Started using common sense and took all priorities and put them in order and the end of the list was eliminated and paying off debt became a big priority. Started living below my means. Once debt was paid off stayed out of debt and made the priority to save.
This may not be the way for everyone, but it worked for me.
We were over $95K in credit card debt, and life was not good.
I purchased a tape program explaining how to get out from under the card debt, and I followed it to the letter.
I quit paying the cards.
Approx. 90-120 days later the calls started coming.
I told not to call after 8 PM, and I was always polite (they're just doing their jobs), but I made sure they didn't harass me.
After a while they started to make offers of reduced payoffs. I made counter offers (I was very lucky that I had someone that I could turn to that fronted me the money at no interest), and it was amazing what cc companies would accept or the collection agencies.
In the end, I paid off all debt for less than $40K.
Our credit score went down to 500-600, and credit reports were dinged for almost seven years.
We changed our lifestyle, our credit reports are super clean, and our scores are 820+.
Recommend that you do this yourself since companies would rather deal with you than an outside source that will charge the hell out you to do what you can do.
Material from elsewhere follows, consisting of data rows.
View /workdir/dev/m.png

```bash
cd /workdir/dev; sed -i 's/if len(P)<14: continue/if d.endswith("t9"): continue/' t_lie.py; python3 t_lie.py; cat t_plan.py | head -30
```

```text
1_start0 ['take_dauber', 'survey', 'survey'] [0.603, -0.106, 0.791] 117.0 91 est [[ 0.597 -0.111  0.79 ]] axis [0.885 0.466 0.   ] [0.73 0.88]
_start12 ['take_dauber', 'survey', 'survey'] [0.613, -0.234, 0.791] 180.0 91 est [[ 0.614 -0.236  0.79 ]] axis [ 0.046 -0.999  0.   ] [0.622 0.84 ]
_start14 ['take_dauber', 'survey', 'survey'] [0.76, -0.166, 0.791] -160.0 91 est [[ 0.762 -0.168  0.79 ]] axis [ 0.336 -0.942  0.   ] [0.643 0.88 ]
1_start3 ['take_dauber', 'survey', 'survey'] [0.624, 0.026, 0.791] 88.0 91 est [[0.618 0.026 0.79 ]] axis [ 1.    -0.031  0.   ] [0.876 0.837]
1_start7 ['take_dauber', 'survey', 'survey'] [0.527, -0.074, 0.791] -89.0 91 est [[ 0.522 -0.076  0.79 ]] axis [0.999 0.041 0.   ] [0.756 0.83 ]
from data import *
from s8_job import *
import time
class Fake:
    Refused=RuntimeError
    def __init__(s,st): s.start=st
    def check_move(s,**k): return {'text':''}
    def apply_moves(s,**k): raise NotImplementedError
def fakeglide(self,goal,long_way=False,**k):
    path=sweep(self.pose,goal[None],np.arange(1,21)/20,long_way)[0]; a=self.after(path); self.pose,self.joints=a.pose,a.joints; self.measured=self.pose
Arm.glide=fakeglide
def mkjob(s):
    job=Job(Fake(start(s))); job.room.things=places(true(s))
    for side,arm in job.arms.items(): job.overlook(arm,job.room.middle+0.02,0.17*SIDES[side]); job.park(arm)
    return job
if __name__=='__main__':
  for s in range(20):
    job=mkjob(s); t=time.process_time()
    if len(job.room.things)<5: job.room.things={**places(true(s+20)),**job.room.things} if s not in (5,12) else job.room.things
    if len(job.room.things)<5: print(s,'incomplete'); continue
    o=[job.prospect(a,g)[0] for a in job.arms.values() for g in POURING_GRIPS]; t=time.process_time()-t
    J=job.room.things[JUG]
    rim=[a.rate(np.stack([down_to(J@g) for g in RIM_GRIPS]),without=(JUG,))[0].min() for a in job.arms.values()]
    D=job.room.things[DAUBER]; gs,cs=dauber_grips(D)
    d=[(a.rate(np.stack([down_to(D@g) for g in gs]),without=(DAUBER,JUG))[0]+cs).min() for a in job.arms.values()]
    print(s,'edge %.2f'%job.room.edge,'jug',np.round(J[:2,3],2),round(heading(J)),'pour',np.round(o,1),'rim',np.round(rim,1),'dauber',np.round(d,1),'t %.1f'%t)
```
When my wife and I were first becoming established as adults we had racked a decent amount of student loan debt. As time when on neither of us had well paying jobs and we found ourselves relying on credit cards and credit lines from our credit union to make ends meet. Of course we often found that we couldn't make all these payments as scheduled and took many dings on our credit reports because of 30/60/90 day late pays. In 2010 my wife and I decided we were had progressed in our careers far enough we could afford a house payment.
We visited with a mortgage company and were denied because of bad credit, both of us being in the 500s, mostly because of high usage on credit cards and late pays. Armed with this information we made a concerted effort to pay all of our credit payments on time and to not use our credit cards. In a year we had successfully payed our balances down enough to get us into approval range.
Around the time we bought our first house we still had quite a lot of credit card, student loan, and auto loan debt and struggled to keep track of where our money was going. I stumbled across Mint, signed up, and added all my accounts. Armed with this holistic view of our finances we were able to make smarter decisions about what we buy and even started budgeting to a certain extent. I will admit that we still don't budget as well but I've been trying to utilize what's available in Mint for budgeting with some success.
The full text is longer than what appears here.